Остальные мужчины поднялись из-за столов и стали выходить из кабинета, деликатно отводя взгляды. Наконец дверь захлопнулась за последним.
– А у вас батюшкин характер! – улыбаясь, произнес следователь и погрозил ей пальцем. – Не хотите сдаваться? Это здорово, это вам пригодится в жизни. Вот только не уверен я, Марина Михайловна, что смогу вам помочь.
– Да мне нужно только то, что вы насобирали. Я же ничего не знаю.
– А зачем вам это? – сочувственно спросил он.
– Я восстанавливаю память.
– Так этот-то момент, может, и не надо восстанавливать? На черта он вам сдался? Что это за ценный момент такой – выбросьте его из головы, вот уж сокровище нашли!
Ей даже показалось, что он ерничает, придуривается.
Марина молчала, глядя следователю в глаза. Пауза затягивалась. Он не выдержал первым, вздохнул.
– Как хотите, вольному воля, – произнес он. – Вот тут выписки. Если будут вопросы, я отвечу… Знаете, Марина Михайловна, у меня громадный опыт, и я твердо знаю одно: если убийство не раскрыто в первые две недели, оно уже не будет раскрыто никогда. Нас работало десять человек!
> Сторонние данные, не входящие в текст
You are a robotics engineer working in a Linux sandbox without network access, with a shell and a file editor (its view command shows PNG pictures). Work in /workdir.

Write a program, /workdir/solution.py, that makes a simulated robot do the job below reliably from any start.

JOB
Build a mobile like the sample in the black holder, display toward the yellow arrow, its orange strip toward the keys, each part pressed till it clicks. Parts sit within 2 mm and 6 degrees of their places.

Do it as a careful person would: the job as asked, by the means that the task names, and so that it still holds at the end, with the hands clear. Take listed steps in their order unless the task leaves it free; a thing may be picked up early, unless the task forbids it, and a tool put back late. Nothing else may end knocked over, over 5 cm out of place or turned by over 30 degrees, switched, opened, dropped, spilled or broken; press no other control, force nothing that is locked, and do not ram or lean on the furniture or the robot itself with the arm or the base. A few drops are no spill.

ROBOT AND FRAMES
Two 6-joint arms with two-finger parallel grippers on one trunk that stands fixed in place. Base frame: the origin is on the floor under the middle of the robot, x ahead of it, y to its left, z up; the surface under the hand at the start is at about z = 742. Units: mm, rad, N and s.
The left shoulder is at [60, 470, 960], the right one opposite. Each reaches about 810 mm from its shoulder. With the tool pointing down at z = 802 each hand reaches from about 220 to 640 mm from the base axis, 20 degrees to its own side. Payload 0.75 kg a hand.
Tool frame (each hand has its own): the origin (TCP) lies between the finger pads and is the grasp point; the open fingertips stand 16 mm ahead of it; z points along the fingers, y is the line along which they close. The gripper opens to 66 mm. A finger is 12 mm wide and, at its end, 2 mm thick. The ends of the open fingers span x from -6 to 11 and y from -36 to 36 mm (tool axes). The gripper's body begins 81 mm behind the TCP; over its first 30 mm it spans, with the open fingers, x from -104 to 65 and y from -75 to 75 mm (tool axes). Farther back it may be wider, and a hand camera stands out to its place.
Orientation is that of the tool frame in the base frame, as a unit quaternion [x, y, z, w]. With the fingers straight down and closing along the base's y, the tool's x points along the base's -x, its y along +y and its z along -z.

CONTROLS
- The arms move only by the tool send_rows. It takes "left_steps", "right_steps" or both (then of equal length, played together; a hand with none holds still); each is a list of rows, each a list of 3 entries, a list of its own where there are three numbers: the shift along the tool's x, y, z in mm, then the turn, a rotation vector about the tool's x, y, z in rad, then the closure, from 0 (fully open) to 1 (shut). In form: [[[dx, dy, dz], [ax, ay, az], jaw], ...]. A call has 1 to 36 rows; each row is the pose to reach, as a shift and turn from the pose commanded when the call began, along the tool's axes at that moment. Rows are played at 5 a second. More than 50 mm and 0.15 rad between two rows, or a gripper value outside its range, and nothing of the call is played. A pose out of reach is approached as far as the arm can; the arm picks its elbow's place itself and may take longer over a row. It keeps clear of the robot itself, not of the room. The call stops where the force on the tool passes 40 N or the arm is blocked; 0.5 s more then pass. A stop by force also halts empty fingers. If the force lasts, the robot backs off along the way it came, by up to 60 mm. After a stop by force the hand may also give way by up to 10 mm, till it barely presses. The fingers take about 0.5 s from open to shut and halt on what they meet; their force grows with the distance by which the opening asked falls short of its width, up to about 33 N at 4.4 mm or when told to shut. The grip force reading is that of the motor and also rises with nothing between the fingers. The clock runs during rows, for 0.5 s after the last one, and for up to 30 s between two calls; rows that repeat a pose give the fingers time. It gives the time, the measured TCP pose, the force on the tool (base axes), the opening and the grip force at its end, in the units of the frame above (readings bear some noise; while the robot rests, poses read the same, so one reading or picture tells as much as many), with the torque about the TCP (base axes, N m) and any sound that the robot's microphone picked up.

– А я там была, – напомнила она.
– И это верно, – неожиданно легко согласился он. – Пойду курну в кофейню… Вот вам тут чайничек, если чайку захотите, вот сахарочек, – он достал из стола литровую банку с сахаром. – Вот стаканчики…
У нее болела голова, немного мутило. Врачиха из клиники предупреждала, что надо отлежаться, но она боялась сойти с ума. «Я пролежала пять лет! – эти слова возникали в голове помимо воли, всплывали сами по себе: настойчивые, насмешливые… – Пять лет выброшены из жизни по чьей-то злой прихоти! Но я очнулась вопреки всему. Я обязана идти вперед».
И вдруг она вспомнила. Откуда-то пришла эта притча, словно дым от сигареты или туман над вечерним озером; похожая на змею, вызванную из корзины флейтой факира, она беззвучно поднялась со дна и встала у нее перед глазами – Марина видела все ее завитки и кружевные перевивы…
У раббе Мойши спросили:
«Какого обвинения Бога ты боишься больше всего, когда предстанешь перед Ним на Страшном суде?»
«Ах! – сказал раббе Мойша. – Я не боюсь, что Бог спросит меня: "Раббе Мойша, почему ты не стал пророком Моисеем?", я боюсь, что он спросит: "Раббе Мойша, ну почему ты не стал раббе Мойшей?"»
Это было первое воспоминание, пришедшее не во время пробуждения, а позднее… Точнее, оно было третьим: после больницы и целующейся парочки. Первым и особенным оно было в другом смысле – в отличие от предыдущих, оно оказалось полным: с началом, концом и даже моралью.
Значит, вспомнить можно.
Никто не требует от тебя, Марина, чтобы ты стала кем-то. Стань Мариной – и этого достаточно…
Она на секунду зажмурилась – успокаиваясь. Потом открыла первую папку с бумагами.
Покушение на Марину Королеву состоялось теплым сентябрьским вечером двухтысячного года. Охранник обнаружил девушку в девять часов пятнадцать минут – значит, ее пытались убить не раньше девяти. Если бы раньше, она бы уже умерла.